Третьим моментом, наряду с бедностью и невежеством, характерным для образа крестьянства в печати конца XIX – начала ХХ вв., являлась тема пьянства. Пьянство напрямую связывалось большинством авторов с бедственным материальным положением народа и его бескультурьем: «Пьют от нищеты, пьют от темноты, от некультурности», «…как же населению малокультурному, темному, не бежать из своей холодной избы, где оно видит только голод да холод, слышит плач детей, где его сердце постоянно сжимает тяжелая забота о завтрашнем дне, как же… не бежать ему и не искать развлечений?» .
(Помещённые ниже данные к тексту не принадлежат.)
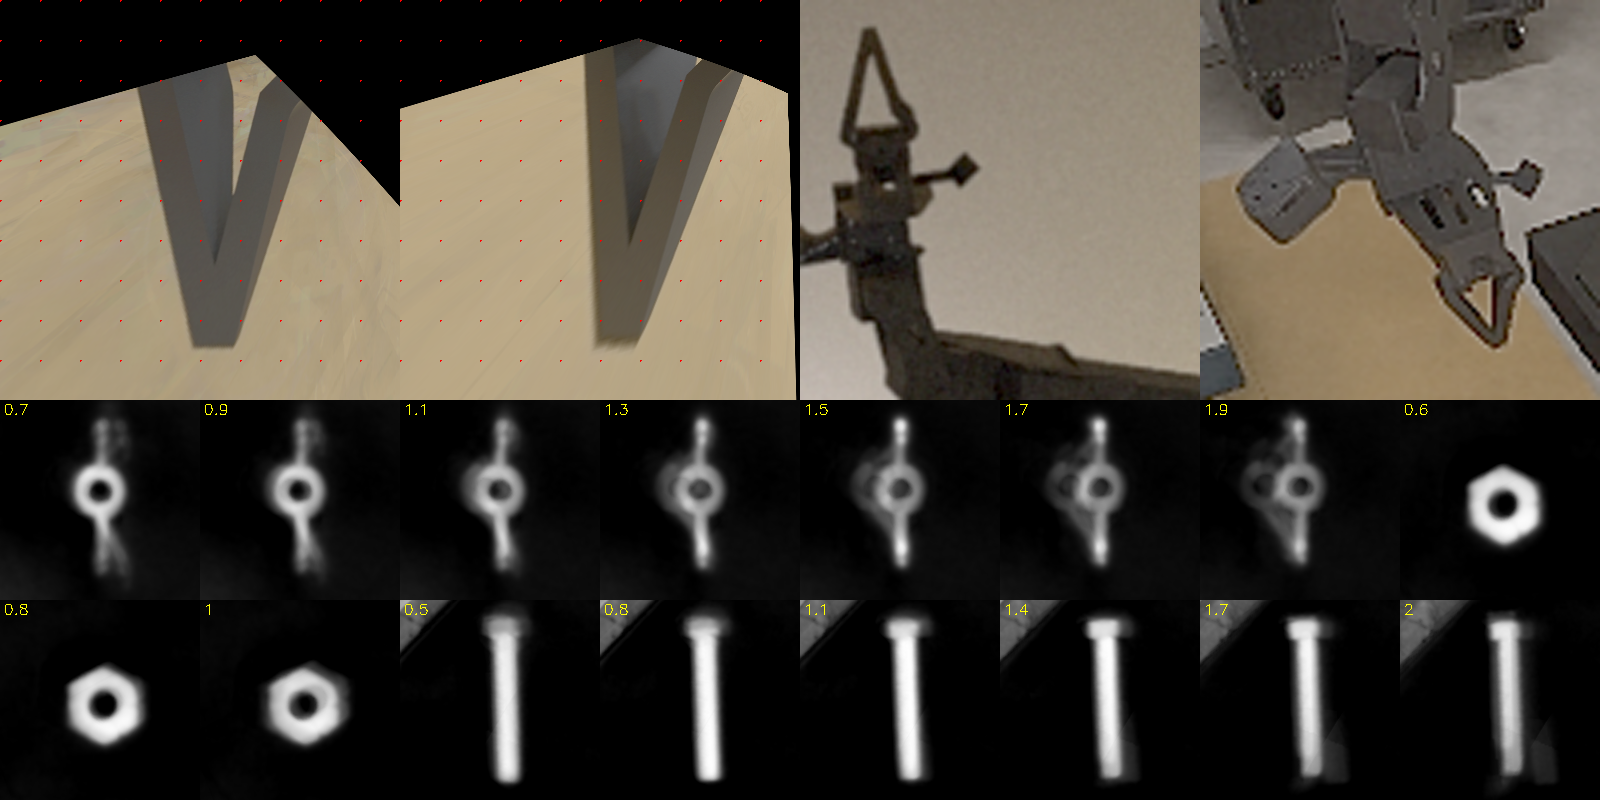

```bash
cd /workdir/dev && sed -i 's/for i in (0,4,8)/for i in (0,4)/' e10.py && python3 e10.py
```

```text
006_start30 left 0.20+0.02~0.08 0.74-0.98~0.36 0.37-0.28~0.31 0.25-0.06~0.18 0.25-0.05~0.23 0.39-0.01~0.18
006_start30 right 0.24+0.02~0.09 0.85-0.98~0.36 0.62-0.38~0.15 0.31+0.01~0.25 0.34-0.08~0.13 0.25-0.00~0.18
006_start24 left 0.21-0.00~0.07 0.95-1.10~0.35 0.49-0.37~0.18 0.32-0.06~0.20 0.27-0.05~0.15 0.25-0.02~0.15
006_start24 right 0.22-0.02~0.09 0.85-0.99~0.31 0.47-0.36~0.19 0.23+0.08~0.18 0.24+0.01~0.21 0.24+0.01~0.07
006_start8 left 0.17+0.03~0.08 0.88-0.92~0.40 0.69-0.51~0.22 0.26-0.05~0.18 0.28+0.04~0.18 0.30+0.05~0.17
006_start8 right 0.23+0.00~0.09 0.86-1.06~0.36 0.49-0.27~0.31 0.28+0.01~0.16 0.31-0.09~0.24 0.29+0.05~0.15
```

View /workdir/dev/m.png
В целом, образ крестьянства в представлении образованных людей в России пореформенного времени довольно печален: бедная, неграмотная и пьющая деревня. Представители интеллигенции и близких к ней кругов, как правило, подчеркивали все язвы и недостатки положения крестьянства и обвиняли в них правительство, существующий строй и т.п. – в зависимости от степени своей «левизны» и радикальности. Их идеологические противники винили в бедах крестьянства «развращающих» их интеллигентов, а также и недостаток религиозного просвещения. И те, и другие, тем не менее, сохраняли веру в здоровые силы народа, считали, что в нем скрыты огромные ресурсы, способные раскрыться при правильной политике власти.

Разрыв между крестьянами и людьми «образованного общества» не был преодолен и в ходе революции. В выступлениях на губернских крестьянских съездах, проходивших в Перми под руководством партии социалистов-революционеров, считавшей себя выразительницей интересов крестьян, звучали высказывания о незрелости и неорганизованности крестьян, которую еще необходимо преодолевать. Все кандидаты в Учредительное собрание, выбранные на втором губернском крестьянском съезде 6 августа 1917 года, имели к крестьянству весьма опосредованное отношение. В лучшем случае, они происходили из крестьянской семьи и занимались землепашеством в годы ранней юности. Большая часть кандидатов была представлена профессиональными революционерами из числа интеллигентов. Обращаясь к участникам съезда один из них, 30-летний эсер Рогожкин, назвавший себя «сыном крепостного крестьянина» сказал: «Когда мы шли к вам с правдой, вы часто шли против нас. Вы не разбираетесь в том, что вам говорят, так как вас всегда держали в темноте. Этим пользуются и у вас хотят вырвать свободу».